Ahora llegamos a la porción más interesante

Para derrotar a los asirios, el babilónico Nabopolasar se había aliado con Ciájares, líder de los medos, un pueblo iraní (al noreste) también oprimido por los asirios. Pero la destrucción de las ciudades asirias a cargo de los medos había causado mucha vergüenza en Babilonia, patria del semitismo, pues los medos habían exterminado poblaciones enteras, con todo y niños. Y luego lo habían demolido y quemado todo, sin tregua siquiera para los templos.

No era totalmente inocente Nabopolasar, pero el punto aquí es la vergüenza (tanta que los cronistas de periodos posteriores en Babilonia quisieron exonerar a Nabopolasar y culpar por completo a los medos).
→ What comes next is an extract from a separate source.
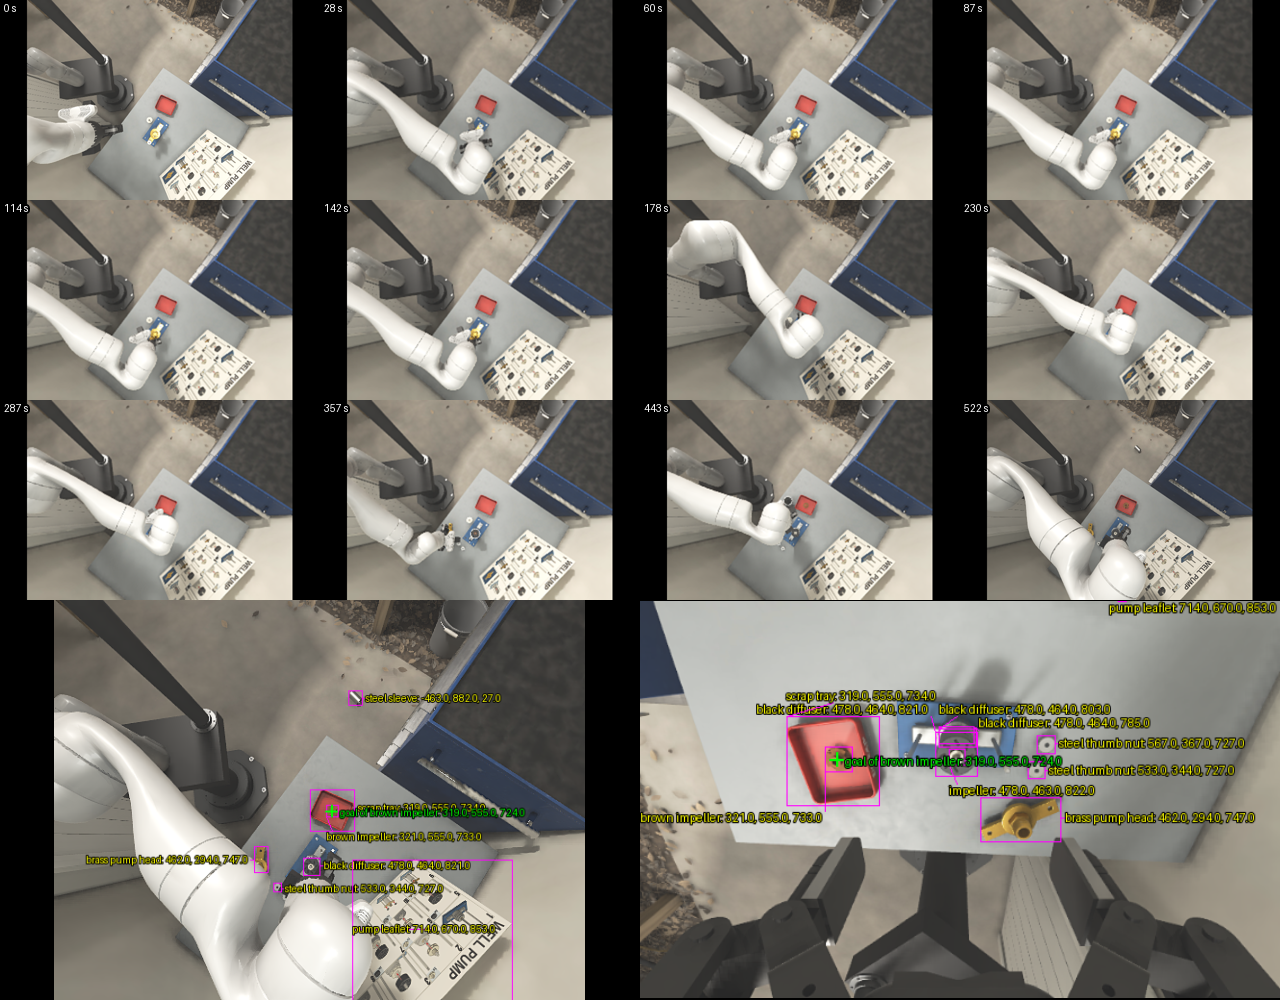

Los babilonios sintieron vergüenza porque semejante violencia, en el semitismo, era un pecado, inclusive contra los asirios, que habían cometido contra los pueblos semitas crímenes iguales—y muchos más, y orgullosamente—durante su largo reinado.

Empero, los violentos medos pronto serían transformados. Pues tras la derrota de Asiria ellos formaron también un vasto imperio y terminaron gobernando a muchos iraníes orientales que ya seguían las enseñanzas del profeta iraní Zoroastro (Zaratustra), cuya prédica era la paz, la hermandad, y la justicia universales. En una de las transformaciones religiosas más importantes de la historia, los medos—y también sus aliados los persas (otro pueblo iraní)—se convirtieron al zoroastrismo.

Entonces, cuando Astíages, hijo de Ciájares, se tornó opresivo, los nobles medos se aliaron con los persas, liderados por Ciro, Rey de Anshan, quien, al frente de un gran ejército de campesinos (según Heródoto), derrocó a Astíages en una nueva revolución. Ciro —Ciro el Grande—refundó el imperio como el Imperio Persa Aqueménide (año 550 antes de Jesús). Desde Egipto y la actual Turquía en el occidente, hasta lo que hoy es Pakistán en el oriente, este imperio cobijaría bajo sus alas a todos los pueblos de Asia occidental, gobernando sobre la base de la ética zoroástrica y del semitismo.

De hecho, para efectos de un análisis funcional, tiene sentido simplemente asimilar a los medos y persas zoroástricos al semitismo, porque el semitismo—insisto—es una ideología, y porque existía una profunda afinidad entre el zoroastrismo de los iraníes y la tradición política de los reyes y pueblos semitas de Babilonia.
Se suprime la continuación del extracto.